Via the god net, the O/Cs always had foreknowledge of pending attacks, logistics shortfalls, and the general mayhem that the OPFOR (Opposing Forces) sadistically visited upon evaluated tactical units. An O/C was never surprised and always stayed a step or two ahead of those in the hot seat.

Being a soldier is all about camaraderie, mutual trust, and fellowship, and then there was this O/C guy… (Photo: U.S. Army)

A wise and compassionate O/C tried to stay out of the way and be helpful whenever possible. By contrast, ours interrupted during an attack to offer helpful quotes from doctrinal manuals and point out the way they did it back where he came from. He also went to the rear areas for a shower and a bed with sheets every night. After three weeks of filth and misery, everybody hated this guy.

Tim was a towering blonde, Nordic-looking fellow from Minnesota. When we were deployed, he would shovel snow for the wives of other guys in my unit to keep the post snow-shoveling Nazis from leaving them nastygrams.
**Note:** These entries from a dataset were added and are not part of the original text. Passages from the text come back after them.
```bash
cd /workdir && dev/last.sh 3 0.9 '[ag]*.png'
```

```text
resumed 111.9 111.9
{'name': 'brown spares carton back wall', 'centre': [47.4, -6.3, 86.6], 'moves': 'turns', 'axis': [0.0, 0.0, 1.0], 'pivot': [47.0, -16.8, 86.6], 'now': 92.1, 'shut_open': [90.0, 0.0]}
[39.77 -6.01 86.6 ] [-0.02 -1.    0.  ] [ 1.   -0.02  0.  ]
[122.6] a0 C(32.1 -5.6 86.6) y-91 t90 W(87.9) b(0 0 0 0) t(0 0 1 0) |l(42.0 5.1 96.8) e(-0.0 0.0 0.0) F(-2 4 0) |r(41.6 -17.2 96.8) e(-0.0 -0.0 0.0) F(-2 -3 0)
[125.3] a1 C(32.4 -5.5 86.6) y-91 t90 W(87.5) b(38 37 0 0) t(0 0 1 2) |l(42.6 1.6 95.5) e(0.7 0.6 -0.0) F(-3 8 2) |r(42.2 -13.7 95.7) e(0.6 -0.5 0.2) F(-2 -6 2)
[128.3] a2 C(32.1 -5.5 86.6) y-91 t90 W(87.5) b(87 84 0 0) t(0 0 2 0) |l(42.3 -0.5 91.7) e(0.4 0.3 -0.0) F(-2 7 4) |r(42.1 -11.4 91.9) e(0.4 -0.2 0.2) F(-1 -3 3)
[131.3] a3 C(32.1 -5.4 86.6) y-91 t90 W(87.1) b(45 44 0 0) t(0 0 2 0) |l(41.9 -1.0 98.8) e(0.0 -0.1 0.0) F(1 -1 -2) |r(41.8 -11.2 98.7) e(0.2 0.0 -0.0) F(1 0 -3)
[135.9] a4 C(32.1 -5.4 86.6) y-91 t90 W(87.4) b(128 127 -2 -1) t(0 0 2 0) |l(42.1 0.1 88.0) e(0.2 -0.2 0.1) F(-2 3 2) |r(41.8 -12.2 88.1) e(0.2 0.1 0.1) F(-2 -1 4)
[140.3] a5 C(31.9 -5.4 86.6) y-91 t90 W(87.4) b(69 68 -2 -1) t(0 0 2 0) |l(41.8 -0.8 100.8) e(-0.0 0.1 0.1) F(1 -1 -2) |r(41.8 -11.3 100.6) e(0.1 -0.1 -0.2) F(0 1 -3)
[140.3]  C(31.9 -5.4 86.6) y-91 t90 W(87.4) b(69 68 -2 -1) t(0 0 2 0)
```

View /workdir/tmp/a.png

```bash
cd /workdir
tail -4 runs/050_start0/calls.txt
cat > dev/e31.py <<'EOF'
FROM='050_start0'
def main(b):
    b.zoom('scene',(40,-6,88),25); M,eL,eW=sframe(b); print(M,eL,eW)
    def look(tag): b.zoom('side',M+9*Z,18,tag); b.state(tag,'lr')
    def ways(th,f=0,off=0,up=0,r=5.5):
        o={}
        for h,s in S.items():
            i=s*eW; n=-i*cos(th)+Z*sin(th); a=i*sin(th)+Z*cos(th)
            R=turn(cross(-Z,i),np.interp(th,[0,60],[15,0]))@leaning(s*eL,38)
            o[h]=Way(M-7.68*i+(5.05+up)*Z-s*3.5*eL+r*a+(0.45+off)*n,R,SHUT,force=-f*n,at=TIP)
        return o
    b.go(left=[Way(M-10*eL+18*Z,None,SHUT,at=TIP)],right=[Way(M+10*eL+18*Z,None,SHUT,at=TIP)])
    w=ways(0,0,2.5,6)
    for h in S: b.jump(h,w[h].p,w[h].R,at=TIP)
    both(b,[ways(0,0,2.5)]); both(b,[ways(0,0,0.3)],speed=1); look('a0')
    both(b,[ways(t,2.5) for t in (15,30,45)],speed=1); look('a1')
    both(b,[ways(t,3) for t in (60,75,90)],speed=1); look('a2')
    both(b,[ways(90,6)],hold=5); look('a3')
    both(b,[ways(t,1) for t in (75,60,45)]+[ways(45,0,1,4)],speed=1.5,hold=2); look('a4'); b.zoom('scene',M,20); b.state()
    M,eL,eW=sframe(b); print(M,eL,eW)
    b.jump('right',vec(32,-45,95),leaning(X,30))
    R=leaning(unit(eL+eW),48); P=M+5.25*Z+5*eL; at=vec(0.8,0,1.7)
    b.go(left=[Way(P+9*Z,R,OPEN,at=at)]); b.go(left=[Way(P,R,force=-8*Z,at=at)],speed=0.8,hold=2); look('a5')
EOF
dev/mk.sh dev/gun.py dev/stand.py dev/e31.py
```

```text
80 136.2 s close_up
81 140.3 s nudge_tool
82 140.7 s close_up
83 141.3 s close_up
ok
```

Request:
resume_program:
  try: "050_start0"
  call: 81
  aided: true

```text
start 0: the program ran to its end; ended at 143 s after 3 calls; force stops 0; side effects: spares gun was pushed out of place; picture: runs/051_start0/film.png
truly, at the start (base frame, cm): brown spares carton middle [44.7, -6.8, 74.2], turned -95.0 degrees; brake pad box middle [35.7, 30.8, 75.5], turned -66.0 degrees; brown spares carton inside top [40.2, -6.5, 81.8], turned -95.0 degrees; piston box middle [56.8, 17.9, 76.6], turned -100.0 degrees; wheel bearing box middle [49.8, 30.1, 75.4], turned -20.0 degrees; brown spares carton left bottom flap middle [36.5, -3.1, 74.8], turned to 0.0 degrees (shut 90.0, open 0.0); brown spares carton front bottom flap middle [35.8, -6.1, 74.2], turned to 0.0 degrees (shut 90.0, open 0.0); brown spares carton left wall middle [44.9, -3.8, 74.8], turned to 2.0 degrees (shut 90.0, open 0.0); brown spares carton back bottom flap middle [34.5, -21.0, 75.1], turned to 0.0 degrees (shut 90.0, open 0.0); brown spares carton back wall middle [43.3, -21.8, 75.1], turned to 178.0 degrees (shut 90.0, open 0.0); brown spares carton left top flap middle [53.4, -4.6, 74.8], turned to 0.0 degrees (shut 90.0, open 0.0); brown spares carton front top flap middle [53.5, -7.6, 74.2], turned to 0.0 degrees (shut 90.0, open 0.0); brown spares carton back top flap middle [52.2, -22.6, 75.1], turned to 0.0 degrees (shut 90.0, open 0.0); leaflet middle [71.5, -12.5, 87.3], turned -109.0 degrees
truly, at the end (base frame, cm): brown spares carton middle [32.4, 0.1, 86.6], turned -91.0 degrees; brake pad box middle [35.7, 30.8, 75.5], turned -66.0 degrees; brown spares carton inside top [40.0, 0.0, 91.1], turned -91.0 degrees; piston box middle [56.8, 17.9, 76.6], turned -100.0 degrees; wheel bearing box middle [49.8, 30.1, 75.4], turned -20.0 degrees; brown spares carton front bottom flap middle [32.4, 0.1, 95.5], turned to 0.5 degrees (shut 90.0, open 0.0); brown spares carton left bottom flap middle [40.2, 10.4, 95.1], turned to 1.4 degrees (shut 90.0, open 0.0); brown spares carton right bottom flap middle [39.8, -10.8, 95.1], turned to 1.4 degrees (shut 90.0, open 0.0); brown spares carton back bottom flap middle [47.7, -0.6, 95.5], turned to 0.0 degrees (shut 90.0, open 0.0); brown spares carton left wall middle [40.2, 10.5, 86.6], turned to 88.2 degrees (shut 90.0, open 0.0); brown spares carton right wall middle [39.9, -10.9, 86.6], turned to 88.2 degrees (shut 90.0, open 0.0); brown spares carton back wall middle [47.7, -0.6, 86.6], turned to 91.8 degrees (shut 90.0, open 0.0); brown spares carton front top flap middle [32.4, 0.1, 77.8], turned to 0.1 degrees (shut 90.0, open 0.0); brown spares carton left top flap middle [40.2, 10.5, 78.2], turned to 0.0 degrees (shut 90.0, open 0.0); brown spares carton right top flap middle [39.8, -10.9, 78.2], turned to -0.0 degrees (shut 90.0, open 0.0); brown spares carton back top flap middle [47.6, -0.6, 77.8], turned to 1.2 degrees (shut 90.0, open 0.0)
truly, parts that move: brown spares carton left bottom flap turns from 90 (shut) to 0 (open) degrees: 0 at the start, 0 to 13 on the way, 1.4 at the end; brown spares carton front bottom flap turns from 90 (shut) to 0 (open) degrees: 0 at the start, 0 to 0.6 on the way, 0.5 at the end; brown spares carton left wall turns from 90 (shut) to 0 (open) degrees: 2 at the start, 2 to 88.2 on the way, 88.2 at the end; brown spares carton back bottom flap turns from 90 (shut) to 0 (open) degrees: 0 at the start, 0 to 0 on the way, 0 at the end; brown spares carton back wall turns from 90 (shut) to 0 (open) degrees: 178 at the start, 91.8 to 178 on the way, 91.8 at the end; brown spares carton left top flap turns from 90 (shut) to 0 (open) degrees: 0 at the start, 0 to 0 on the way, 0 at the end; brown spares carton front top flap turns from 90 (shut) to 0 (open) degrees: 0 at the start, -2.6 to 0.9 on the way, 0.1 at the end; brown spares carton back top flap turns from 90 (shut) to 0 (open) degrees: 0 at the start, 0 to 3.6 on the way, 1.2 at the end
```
Tim was a genuinely great guy. Three weeks in the field without a shower, however, and he smelled ripe unto spoilage.

One reaches a certain stasis after a couple of weeks of chronic filth. There is so much dirt on your body that old dirt has to fall off to make room for new dirt. A soldier can remain in this condition essentially indefinitely. So long as his mates are in a similar state, all are blissfully unaware of their wretched nature. Introduce someone else who is freshly clean, however, and the contrast can be surprisingly stark.

When I think back to my time in the combat arms, I remember
being tired a lot. (Photo: U.S. Army by SPC Tracy McKithern)

Our O/C had just made his morning appearance, pink and refreshed after a blissful repose in the palatial opulence of the post bachelor’s officer quarters. Stripping off his tactical vest/radio and arranging it in a folding chair inside our command post, he announced to anyone who cared that he was retiring momentarily to the porta-john. He had apparently missed his opportunity to use the porcelain and running water back at the Q’s.

As soon as he left the tent, we all rolled our collective eyes in disgust and returned to our tasks. Tim, however, strolled over to our O/C’s gear and unzipped his flight suit. Taking the microphone from the O/C’s god radio, Tim thrust it deep into his underwear, rubbing it vigorously around his chronically unwashed filthy crotch before carefully replacing it on the chair.

The laughter had diminished somewhat when the O/C returned from his sabbatical and donned his gear. For the rest of the exercise, every time our weasel of an O/C snickered into his radio about how we were not doing things the way they did back where he came from, all I could think of was how that radio microphone had been so intimate with Tim’s nasty crotch. The message indeed enjoys universal applications. One should ever strive to be nice to people because you can’t always keep an eye on your radio.